No lung issues showed up during BETonMACE because apabetalone doesn't damage the lungs, and no one in BETonMACE had covid, that we know of.

It seems that one of the POTENTIALLY problematic implications/conclusions of this mouse study (not rats  as i mistakenly said earlier) is that apabetalone is in a class of drugs that MAY inhibit immune response to covid virus in the lungs. Which is contrary to what we expected.

i woud gather that there probably are no direct adverse impacts to the lungs from apabetalone, or at least none that came up ..during BETonMACE or other trials...

BUT the problem seems to be that the bromodomain apabetalone inhibits has a function in mounting immune response to the covif virus in the lungs.

So, even though  dysregulation of BD2 expression can lead to/cobtibute to a whole slew of disease processes, and even though the cooled expression/ inhibition apabetalone provides is USEFUL and helpful in many cases.agains such disease processes..... Even so, based on this single study of 50 rats, it MAY have turned out that the BD2 bromodomain also does have a use, and its inhibition is not useful in the case context of early covid disease/covid pandemic.

Or at least that is the concern.

Some drugs work as therapy for one condition but make patients more susceptible to other problems. 

The results of this mouse study seem to suggest that we MAY have encountered that type of situation here, IF this single study of 50 mice is sufficient to reflect the whole of the treatment reality.

A single study may or may not be an accurate or complete reflection of what works and what doesn't. There seems to still be room for further investigation.

As discussed by others above, there may be reasons why the recommendations of this study could be erroneous, and apabetalone may be fine, even as a covid therapy. In fact i suspect it could still prove useful against long covid if given a chance, and useful for ither inducations as well.

The jury is still out as to whether other dosing methods, or other factors or adjustments could still demonstrate BET bromodomain inhibitors as a viable treatment. 
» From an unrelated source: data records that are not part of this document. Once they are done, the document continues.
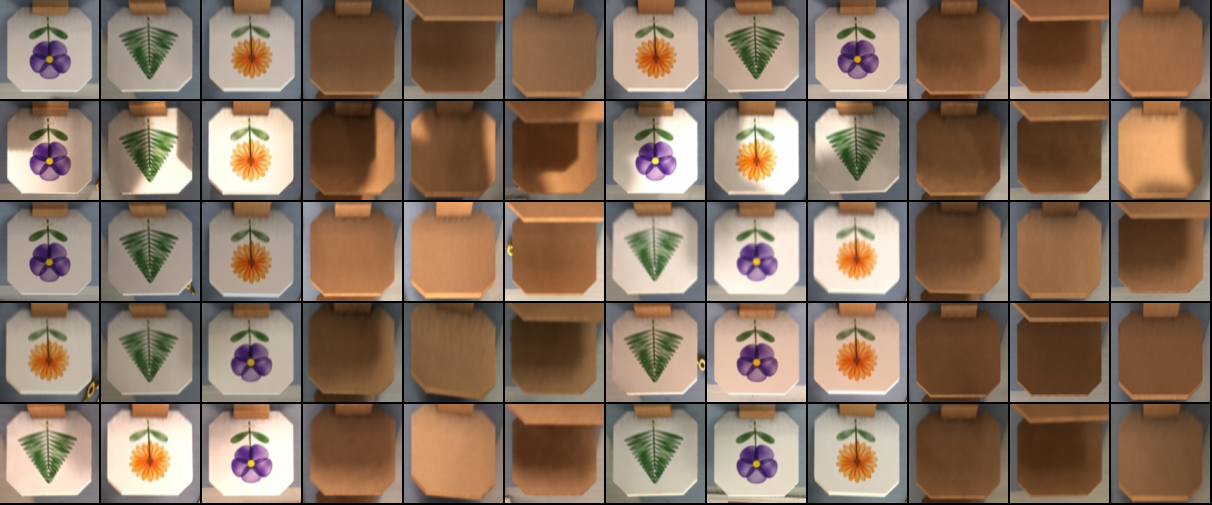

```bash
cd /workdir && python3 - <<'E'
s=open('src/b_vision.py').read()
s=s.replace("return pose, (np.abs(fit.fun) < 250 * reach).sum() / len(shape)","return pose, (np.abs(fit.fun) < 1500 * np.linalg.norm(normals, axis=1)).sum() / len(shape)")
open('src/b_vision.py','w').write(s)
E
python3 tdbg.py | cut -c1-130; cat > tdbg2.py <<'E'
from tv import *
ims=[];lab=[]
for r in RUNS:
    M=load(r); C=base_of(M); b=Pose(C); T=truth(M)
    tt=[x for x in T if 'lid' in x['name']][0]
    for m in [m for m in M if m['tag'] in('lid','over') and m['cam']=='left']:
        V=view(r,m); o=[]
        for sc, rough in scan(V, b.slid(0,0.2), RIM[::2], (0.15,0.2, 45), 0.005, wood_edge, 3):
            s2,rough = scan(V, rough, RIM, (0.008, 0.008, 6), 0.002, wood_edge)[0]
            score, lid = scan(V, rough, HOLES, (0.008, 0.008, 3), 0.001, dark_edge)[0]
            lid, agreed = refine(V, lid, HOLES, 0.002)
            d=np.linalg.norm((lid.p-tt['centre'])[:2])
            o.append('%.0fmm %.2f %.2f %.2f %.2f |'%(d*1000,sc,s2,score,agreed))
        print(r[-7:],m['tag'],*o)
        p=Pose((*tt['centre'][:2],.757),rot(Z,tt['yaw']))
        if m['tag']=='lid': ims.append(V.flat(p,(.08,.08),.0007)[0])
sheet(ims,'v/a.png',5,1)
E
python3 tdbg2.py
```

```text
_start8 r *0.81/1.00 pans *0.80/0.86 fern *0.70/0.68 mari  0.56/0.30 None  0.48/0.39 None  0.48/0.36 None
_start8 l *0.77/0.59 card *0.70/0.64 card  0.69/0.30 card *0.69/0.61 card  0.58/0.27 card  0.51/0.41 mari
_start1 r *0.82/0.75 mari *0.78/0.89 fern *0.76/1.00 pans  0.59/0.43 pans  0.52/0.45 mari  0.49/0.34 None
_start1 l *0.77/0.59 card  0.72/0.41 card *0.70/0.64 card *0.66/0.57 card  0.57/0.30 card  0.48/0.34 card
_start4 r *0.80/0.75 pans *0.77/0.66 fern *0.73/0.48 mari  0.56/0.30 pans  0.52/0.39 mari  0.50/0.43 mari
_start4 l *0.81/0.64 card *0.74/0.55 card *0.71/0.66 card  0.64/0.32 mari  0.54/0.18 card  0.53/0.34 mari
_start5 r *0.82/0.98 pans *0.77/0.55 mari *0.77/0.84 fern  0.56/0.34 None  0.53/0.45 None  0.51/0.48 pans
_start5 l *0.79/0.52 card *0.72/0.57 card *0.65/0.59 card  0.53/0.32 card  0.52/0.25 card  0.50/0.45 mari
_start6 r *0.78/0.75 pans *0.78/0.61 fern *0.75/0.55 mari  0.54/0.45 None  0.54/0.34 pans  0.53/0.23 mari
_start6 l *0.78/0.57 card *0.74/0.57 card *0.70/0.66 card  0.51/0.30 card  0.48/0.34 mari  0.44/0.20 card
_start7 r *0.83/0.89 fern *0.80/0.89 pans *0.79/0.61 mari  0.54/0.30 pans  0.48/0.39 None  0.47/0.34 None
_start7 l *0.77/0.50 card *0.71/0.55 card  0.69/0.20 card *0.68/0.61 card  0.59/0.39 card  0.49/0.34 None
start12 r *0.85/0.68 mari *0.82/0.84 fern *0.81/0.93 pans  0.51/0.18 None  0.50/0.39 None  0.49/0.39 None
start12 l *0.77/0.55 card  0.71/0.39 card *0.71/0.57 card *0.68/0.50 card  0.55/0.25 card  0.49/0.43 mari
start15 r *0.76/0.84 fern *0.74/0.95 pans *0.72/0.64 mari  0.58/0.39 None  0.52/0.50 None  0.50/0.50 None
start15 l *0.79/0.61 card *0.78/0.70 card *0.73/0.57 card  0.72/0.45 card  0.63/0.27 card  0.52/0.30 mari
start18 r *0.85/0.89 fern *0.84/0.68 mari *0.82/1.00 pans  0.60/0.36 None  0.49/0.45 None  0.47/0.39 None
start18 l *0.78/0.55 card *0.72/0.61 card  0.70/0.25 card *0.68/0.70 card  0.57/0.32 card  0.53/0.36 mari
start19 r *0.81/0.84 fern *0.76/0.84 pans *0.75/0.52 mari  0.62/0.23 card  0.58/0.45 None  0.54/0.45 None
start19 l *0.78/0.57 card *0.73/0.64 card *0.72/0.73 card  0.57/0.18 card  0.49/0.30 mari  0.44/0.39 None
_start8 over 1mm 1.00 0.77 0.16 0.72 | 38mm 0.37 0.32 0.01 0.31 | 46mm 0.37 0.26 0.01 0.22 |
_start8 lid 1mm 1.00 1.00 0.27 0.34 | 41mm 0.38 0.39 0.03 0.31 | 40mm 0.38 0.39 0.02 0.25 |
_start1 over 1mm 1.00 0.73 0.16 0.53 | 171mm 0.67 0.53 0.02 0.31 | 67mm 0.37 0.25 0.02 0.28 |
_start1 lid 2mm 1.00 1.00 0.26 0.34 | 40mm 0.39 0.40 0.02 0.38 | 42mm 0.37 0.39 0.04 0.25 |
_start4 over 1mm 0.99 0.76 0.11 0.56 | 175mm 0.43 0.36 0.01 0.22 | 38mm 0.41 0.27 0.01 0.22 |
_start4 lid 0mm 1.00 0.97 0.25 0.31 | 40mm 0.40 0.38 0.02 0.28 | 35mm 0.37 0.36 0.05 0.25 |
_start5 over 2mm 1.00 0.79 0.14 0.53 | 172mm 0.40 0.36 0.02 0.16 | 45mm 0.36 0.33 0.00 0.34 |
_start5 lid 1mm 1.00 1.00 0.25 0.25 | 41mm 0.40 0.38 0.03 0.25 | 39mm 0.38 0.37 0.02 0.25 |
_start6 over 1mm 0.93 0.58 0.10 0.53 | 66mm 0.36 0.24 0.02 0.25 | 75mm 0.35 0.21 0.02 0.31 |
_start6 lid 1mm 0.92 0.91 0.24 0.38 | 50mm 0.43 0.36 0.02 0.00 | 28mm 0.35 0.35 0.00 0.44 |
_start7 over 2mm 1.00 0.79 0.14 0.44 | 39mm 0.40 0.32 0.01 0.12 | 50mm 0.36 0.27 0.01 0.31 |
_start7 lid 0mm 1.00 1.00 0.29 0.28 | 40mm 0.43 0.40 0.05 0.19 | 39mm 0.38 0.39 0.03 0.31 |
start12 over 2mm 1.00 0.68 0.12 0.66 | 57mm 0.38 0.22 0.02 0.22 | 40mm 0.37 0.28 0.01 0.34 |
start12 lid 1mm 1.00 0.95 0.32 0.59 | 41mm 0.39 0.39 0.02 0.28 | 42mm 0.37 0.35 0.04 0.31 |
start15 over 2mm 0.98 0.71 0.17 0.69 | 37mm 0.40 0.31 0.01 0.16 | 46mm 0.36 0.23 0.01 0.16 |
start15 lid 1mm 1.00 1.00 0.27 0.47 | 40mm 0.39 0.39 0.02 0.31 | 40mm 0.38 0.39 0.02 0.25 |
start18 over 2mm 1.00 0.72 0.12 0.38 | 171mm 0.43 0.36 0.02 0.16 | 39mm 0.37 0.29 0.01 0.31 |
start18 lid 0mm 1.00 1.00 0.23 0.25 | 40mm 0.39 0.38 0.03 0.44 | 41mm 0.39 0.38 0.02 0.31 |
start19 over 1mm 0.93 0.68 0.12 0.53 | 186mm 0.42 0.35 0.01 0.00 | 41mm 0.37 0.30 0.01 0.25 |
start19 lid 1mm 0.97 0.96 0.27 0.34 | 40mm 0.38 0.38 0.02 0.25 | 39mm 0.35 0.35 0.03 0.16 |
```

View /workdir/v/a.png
BUT ABOUT LUNGS in covid response...my point was just - now that the question of diminished ability to fight covid has been raised, with the evidence of this one mouse study,  UNTIL there are further studies that directly address this question, there may be some doctors who would hesitate to recommend that their patients even participate in the trial, given the current prevalence of covid. In fact it could explain trial delay or cancellation. Because once they know there may be this risk, until they have reason to believe otherwise, why would they take the chance?

Even if apabetalone were eventually shown to be a viable treatment for covid,  as long as there is limited evidence out there, to have ANY evidence of increased mortality with BET inhibition treatment is very damaging, even if it is not specific to apabetalone per se.

Hope that makes sense

As for the cardiovascular, my comments went ONLY to the question of what would normally be purely life-saving vs. what other risks might need to be considered in light of ongoing pandemic, mutations, variants, etc.

Hopefully they are wirking on further evaluating and addressing this question. But doing so would certainly both explain and justify delays.